For the past few days, I've been stuck in a senseless torment created by my own actions which, among many issues also created a writer's block. Like I’m unable to write anything. So for the past seven days, I've been trying to find my way out of this mess but I'm failing horribly.
So many things are going wrong now it almost feels like a divine joke on me. And even now, while I'm writing this shit post filled with nagging about my self-desecration, I feel like a sentient egg pooped out by a bird from miles above in the sky waiting to hit rock bottom any moment now.
It all started with a single thought of self-awakening which the generation z refers to as being woke. What the hell am I doing with my life? And it ignited a fuse, which instead triggers an existential crisis.
Throughout my life, I had so many ambitions. Not only for the sake of choosing a path, destiny, and all, not because of all that, but with passion, I wanted to become a film director. But, fate intervened.
It was my first day in college. And as I said, like a divine comedy and all the other teenage drama films, I fell I love. She was freakishly tall, even more than me. My varsity life started with criminology and her brown yet clear eyes.
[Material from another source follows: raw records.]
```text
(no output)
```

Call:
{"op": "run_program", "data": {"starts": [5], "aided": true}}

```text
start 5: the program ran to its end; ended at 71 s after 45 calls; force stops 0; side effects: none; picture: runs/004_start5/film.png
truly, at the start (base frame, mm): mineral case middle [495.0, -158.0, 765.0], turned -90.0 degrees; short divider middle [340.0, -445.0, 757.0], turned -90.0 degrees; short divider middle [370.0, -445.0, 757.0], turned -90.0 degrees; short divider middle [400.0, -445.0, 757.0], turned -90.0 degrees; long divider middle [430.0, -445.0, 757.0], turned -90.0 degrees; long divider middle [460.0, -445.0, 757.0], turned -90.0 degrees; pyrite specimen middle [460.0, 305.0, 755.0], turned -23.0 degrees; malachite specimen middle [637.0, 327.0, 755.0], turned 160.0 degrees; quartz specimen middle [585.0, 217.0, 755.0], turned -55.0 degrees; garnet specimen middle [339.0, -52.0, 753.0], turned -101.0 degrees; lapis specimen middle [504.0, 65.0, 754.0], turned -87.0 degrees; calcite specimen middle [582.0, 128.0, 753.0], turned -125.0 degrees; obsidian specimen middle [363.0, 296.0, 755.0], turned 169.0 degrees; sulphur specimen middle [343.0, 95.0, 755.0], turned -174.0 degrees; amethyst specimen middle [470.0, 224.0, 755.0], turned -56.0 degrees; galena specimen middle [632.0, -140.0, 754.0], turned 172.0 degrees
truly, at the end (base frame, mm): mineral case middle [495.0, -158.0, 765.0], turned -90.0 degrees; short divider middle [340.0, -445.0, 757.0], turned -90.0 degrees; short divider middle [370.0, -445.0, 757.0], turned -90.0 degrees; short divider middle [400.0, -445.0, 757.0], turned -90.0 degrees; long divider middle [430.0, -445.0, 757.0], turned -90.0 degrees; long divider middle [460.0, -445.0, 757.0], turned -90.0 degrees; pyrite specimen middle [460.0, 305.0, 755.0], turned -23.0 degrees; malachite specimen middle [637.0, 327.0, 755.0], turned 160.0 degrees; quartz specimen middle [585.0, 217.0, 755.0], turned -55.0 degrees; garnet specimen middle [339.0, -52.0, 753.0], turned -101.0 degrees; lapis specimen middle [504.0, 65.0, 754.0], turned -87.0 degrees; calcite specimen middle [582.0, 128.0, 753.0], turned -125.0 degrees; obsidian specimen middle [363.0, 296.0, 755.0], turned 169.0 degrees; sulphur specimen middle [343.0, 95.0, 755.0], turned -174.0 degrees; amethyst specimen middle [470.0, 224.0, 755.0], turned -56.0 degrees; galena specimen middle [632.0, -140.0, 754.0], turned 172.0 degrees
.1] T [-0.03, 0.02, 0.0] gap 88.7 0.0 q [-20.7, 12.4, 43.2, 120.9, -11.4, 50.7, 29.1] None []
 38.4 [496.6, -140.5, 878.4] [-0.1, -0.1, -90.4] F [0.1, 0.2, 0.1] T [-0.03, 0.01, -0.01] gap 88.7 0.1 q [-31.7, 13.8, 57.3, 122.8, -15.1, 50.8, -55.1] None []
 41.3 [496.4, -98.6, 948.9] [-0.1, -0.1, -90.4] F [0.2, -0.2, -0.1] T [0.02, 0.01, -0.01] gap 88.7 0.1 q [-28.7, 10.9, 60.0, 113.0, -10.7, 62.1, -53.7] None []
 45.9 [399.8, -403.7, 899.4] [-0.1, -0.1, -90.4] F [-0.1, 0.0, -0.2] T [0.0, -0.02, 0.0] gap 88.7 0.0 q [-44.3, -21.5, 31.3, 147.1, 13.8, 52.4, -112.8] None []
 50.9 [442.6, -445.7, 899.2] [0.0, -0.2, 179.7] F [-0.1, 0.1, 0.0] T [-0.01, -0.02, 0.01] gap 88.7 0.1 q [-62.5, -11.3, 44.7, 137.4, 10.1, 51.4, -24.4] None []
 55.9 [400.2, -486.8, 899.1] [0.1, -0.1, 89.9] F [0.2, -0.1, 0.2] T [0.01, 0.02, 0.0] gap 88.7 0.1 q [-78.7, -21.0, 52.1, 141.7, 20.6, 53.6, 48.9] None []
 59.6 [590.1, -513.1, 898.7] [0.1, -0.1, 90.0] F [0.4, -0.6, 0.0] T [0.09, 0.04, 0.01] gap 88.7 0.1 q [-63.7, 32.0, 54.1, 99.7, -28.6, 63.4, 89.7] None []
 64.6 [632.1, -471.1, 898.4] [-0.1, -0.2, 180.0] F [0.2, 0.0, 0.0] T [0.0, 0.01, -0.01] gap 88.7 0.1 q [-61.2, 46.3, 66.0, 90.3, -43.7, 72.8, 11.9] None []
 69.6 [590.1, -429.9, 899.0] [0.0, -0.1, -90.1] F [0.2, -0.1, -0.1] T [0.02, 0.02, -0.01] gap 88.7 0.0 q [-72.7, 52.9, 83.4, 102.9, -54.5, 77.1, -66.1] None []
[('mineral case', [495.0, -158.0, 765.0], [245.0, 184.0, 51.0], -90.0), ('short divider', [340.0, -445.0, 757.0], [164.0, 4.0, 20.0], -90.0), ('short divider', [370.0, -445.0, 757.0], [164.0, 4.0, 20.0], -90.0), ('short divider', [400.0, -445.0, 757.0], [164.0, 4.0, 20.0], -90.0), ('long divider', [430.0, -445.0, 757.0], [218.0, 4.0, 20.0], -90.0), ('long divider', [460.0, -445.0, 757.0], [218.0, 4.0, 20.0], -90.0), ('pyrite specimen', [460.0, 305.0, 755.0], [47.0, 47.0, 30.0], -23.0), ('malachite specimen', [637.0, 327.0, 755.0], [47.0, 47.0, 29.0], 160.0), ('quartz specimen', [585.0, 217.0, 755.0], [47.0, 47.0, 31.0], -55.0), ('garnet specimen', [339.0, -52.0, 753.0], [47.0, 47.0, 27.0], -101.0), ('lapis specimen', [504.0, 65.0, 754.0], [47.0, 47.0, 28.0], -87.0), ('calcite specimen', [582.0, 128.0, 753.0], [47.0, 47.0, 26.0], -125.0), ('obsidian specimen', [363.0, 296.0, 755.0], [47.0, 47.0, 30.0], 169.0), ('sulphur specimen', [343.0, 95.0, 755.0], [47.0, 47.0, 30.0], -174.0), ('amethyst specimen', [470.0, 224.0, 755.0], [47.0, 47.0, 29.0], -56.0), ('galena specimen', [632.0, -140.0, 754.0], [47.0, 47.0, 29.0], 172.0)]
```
Like all the other fat backbenchers, I entered the room, scanned for the safe seat to avoid the teacher’s eyes and viola, I found it, my sanctuary, the last row which over the years I and my friends came to know as the Boys Club.
It was by chance not by choice that I came to study criminology. And so it was initially hard for me to gain focus. In the introductory class, I was sitting in the very back keeping my head down and listening to music in an attempt to avoid the blabbering coming out of the mouth of an insanely obese teacher, almost like those you get to see in discovery. So I escaped to the harsh world of Metallica. Suddenly I noticed, everybody was looking at me. The teacher was asking me to stand up, and that’s when she looked at me.
That class gave me an appearance of that “all-knowing nerdy” idiot. But she was the greatest thing that came out of it. Somehow I managed to date her for two years. Within this period, I took her to fish and even picnic like I was back in the ’90s. That's what she liked, at least that’s what I gathered from all she said about her.
Also in that time frame, I become uber enthusiastic about my career, took film and literature classes. Everything was picture perfect until when I discovered she was double-timing me.
She was with another guy before I met her and I was her rebound. They were on and off again and again, even when she was with me. In the summer of 2018, she told me she was going to stay at her grandma's for two weeks. Later I found out that she was with him all along.
This broke my heart into pieces. I was doing so well before and at that moment she took my soul away. For months I only thought about all the dreams and promises she made in our most private moments and how it all was a lie. Ad this resulted in one of my most ugly breakups. The classic tale of betrayal.
I dropped out of all the good things happening in my life and chose drugs over it like a little bitch. When my friends were improving their life at an unprecedented rate, I was drowning in fantasy.
It took me a while to get a hold on my addictions, but I could never let go. For the next year, I took part-time jobs and smoked all the money I had. But I scarred myself that hurts even now.
With enough support from my peeps, I've almost successfully got rid of any addiction I had. Trying to improve myself, but at some nights, I would have nightmares from which I would wake with a deep thirst for relapse.
So that thought I mentioned previously? it was like a moment of enlightenment like the cavemen finding fire. But I don’t know what to do with it. Like I have lost my direction in life which is causing me to loop back again and again to only that question, what am I doing with my life?